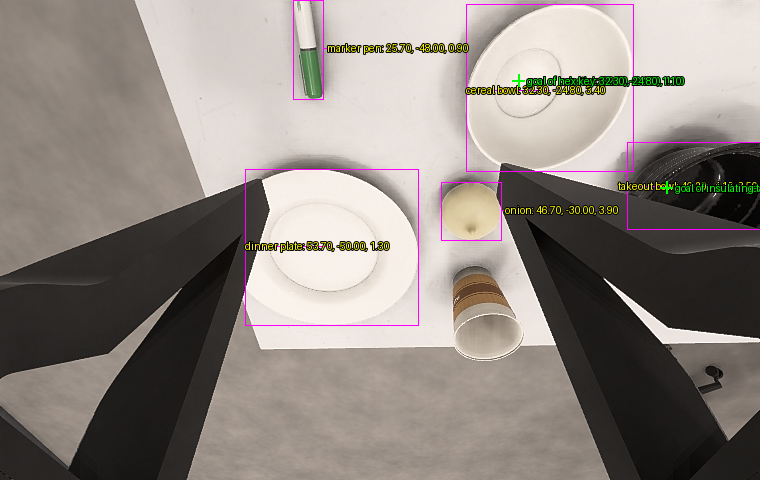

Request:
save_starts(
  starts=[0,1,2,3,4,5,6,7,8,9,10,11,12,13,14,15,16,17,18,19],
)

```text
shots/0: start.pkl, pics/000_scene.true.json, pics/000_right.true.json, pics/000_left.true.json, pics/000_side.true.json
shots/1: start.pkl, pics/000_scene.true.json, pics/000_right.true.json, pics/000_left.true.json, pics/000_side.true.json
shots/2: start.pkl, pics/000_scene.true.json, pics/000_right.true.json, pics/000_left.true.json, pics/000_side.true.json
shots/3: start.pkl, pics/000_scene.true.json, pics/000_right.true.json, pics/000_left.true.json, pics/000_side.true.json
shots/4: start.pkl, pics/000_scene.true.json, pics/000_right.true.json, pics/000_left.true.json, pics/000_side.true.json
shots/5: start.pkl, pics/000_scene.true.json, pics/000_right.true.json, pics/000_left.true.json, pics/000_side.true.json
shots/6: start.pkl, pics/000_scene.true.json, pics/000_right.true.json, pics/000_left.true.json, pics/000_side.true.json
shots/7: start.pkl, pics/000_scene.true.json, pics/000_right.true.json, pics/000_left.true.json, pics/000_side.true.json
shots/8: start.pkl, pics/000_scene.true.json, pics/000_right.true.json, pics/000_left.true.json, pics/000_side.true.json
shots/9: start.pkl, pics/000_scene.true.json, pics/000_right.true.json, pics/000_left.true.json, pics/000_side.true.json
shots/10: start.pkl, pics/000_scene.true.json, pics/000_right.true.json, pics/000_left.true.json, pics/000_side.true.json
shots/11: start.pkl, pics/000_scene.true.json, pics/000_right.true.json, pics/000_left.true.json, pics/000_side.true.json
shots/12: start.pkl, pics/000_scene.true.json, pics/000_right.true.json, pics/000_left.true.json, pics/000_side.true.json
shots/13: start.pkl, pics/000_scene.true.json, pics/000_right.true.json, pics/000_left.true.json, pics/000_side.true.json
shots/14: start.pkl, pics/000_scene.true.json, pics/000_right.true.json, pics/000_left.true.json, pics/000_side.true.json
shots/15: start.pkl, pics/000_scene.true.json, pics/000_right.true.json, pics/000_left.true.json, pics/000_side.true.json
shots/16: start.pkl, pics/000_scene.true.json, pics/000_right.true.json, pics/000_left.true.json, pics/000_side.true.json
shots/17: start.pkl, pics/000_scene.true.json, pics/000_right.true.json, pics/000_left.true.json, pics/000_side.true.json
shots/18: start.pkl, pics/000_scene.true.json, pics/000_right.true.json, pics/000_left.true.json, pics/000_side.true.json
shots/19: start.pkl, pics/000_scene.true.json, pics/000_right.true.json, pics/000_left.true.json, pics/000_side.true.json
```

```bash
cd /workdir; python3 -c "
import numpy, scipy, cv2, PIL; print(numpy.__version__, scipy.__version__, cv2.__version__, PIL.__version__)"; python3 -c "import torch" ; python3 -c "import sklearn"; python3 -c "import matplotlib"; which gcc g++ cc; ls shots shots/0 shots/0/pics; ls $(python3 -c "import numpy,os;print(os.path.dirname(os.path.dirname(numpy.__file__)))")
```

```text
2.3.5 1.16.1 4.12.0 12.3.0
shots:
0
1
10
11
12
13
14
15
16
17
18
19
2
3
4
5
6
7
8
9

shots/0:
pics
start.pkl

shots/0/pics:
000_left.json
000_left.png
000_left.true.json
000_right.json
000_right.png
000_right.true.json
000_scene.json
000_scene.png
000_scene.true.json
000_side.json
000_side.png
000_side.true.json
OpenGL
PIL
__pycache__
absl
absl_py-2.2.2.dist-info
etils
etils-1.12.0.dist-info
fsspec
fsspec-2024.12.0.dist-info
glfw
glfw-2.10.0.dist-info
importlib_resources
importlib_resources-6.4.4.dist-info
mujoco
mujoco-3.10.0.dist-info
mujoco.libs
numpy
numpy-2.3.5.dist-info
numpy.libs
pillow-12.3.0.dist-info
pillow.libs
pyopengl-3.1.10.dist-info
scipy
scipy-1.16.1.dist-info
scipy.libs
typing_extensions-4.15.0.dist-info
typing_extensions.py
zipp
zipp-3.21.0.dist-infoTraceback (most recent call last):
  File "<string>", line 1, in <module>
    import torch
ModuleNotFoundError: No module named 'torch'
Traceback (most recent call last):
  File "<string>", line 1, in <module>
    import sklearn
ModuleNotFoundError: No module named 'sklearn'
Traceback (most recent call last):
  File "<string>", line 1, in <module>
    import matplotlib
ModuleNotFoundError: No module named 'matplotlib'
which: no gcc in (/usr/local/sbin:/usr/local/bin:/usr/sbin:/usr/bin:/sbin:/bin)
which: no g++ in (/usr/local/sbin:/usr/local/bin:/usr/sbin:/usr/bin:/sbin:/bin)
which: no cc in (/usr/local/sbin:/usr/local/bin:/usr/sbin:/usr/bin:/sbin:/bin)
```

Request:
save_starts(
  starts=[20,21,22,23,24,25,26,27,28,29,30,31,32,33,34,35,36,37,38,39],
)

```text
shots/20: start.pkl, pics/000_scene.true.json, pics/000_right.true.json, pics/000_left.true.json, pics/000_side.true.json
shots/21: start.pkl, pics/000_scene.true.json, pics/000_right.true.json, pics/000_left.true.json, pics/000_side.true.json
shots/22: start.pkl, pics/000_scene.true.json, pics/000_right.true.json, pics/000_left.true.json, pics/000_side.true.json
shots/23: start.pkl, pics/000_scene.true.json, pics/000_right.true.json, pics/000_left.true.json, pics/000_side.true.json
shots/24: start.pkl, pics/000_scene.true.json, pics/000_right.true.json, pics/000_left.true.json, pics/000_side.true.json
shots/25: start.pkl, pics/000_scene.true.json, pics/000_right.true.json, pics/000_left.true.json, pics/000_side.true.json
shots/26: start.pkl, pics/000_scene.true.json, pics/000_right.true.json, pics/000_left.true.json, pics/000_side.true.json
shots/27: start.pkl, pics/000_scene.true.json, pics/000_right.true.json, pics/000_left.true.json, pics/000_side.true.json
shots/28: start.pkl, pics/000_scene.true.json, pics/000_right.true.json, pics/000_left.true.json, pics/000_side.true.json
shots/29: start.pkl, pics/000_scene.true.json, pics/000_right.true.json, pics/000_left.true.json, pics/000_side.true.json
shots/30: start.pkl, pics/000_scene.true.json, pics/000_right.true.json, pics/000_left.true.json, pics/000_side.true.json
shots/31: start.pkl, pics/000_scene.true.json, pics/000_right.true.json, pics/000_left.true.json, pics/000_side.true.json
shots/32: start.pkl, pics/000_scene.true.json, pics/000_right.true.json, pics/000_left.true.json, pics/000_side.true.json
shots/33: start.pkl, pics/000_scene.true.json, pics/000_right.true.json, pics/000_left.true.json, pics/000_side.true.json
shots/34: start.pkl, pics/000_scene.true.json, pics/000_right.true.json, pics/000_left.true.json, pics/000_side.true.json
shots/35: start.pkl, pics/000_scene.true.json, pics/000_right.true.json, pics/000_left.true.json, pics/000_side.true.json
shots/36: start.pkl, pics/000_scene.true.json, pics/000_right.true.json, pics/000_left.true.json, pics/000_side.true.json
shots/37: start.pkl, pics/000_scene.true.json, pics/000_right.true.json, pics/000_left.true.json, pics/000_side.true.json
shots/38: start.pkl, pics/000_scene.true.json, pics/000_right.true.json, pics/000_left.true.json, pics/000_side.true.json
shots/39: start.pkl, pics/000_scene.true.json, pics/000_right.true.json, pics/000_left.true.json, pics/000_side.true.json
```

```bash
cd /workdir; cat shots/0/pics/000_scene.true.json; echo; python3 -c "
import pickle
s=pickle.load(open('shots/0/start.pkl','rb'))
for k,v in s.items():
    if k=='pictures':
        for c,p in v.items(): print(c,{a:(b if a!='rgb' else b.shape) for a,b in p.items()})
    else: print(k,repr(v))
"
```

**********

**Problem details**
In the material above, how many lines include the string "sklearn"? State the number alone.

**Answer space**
3